First, I would sort the data¹:

>>> lst = [{'date':'2008-04-23','value':'1'},
... {'date':'2008-04-01','value':'8'},
... {'date':'2008-04-05','value':'3'},
... {'date':'2009-04-19','value':'5'},
... {'date':'2009-04-21','value':'8'},
... {'date':'2010-09-09','value':'3'},
... {'date':'2010-09-10','value':'4'},
... ]
>>> lst.sort(key=lambda x:x['date'][:7])
>>> lst
[{'date': '2008-04-23', 'value': '1'}, {'date': '2008-04-01', 'value': '8'}, {'date': '2008-04-05', 'value': '3'}, {'date': '2009-04-19', 'value': '5'}, {'date': '2009-04-21', 'value': '8'}, {'date': '2010-09-09', 'value': '3'}, {'date': '2010-09-10', 'value': '4'}]

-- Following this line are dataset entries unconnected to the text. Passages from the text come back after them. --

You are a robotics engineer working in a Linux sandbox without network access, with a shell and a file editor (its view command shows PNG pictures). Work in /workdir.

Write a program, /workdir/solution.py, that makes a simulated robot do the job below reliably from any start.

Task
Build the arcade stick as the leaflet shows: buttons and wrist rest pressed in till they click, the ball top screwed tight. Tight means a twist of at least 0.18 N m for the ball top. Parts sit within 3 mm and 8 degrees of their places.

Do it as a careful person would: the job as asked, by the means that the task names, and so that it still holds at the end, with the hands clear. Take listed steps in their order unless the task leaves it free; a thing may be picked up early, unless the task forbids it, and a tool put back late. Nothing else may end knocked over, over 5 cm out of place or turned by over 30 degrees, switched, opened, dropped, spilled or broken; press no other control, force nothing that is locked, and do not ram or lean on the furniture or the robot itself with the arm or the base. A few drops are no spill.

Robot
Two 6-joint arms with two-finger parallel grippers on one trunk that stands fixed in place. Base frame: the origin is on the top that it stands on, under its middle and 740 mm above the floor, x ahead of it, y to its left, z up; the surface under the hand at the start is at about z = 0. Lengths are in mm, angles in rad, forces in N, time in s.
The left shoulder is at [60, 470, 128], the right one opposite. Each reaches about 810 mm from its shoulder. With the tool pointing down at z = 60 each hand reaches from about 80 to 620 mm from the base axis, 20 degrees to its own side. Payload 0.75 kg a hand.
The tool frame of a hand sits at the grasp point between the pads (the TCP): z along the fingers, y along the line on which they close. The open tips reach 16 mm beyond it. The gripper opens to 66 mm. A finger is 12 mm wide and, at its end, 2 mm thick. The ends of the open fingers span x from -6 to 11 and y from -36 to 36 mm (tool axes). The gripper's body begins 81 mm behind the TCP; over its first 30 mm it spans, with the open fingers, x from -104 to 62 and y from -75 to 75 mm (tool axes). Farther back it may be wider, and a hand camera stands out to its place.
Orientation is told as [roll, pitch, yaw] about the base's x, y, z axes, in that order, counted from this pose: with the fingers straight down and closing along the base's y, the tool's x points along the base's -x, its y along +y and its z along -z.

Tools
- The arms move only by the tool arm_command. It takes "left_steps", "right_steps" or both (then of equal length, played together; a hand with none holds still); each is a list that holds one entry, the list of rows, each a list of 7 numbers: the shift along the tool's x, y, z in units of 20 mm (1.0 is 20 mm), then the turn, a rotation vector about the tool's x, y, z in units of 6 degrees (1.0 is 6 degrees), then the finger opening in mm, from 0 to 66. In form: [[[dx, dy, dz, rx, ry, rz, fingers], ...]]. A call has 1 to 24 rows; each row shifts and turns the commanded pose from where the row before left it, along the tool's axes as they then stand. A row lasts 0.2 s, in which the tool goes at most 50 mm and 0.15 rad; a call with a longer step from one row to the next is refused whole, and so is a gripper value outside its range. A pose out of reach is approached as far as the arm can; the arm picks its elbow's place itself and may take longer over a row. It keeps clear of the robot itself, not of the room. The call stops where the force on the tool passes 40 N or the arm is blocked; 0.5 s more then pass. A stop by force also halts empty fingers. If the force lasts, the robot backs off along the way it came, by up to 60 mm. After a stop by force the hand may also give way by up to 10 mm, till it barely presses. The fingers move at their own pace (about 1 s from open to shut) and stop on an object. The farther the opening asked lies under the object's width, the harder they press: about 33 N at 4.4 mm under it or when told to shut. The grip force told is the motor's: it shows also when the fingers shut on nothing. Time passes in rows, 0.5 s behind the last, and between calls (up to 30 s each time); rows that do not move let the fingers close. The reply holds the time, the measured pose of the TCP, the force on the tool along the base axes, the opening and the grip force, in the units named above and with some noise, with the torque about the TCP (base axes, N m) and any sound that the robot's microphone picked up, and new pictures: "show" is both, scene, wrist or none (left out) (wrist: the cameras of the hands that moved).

Then, I would use itertools.groupby to do the grouping:

>>> from itertools import groupby
>>> for k,v in groupby(lst,key=lambda x:x['date'][:7]):
...    print k, list(v)
... 
2008-04 [{'date': '2008-04-23', 'value': '1'}, {'date': '2008-04-01', 'value': '8'}, {'date': '2008-04-05', 'value': '3'}]
2009-04 [{'date': '2009-04-19', 'value': '5'}, {'date': '2009-04-21', 'value': '8'}]
2010-09 [{'date': '2010-09-09', 'value': '3'}, {'date': '2010-09-10', 'value': '4'}]
>>> 

Now, to get the output you wanted:

>>> for k,v in groupby(lst,key=lambda x:x['date'][:7]):
...     print {'date':k+'-01','value':sum(int(d['value']) for d in v)}
... 
{'date': '2008-04-01', 'value': 12}
{'date': '2009-04-01', 'value': 13}
{'date': '2010-09-01', 'value': 7}

^{1Your data actually already appears to be sorted in this regard, so you might be able to skip this step.}

Solution 2:

Use itertools.groupby:

data = [{'date':'2008-04-23','value':'1'},
    {'date':'2008-04-01','value':'8'},
    {'date':'2008-04-05','value':'3'},
    {'date':'2009-04-19','value':'5'},
    {'date':'2009-04-21','value':'8'},
    {'date':'2010-09-09','value':'3'},
    {'date':'2010-09-10','value':'4'},
    ]

import itertools

key = lambda datum: datum['date'].rsplit('-', 1)[0]

data.sort(key=key)

result = [{
            'date': key + '-01',
            'value': sum(int(item['value']) for item in group)
           } for key, group in itertools.groupby(data, key=key)]

print result

# [{'date': '2008-04-01', 'value': 12},
#  {'date': '2009-04-01', 'value': 13},
#  {'date': '2010-09-01', 'value': 7}]

Solution 3:

The accepted answer is correct, but its time complexity is O(n lg n) because of the sorting. Here's an (amortized) O(n) solution.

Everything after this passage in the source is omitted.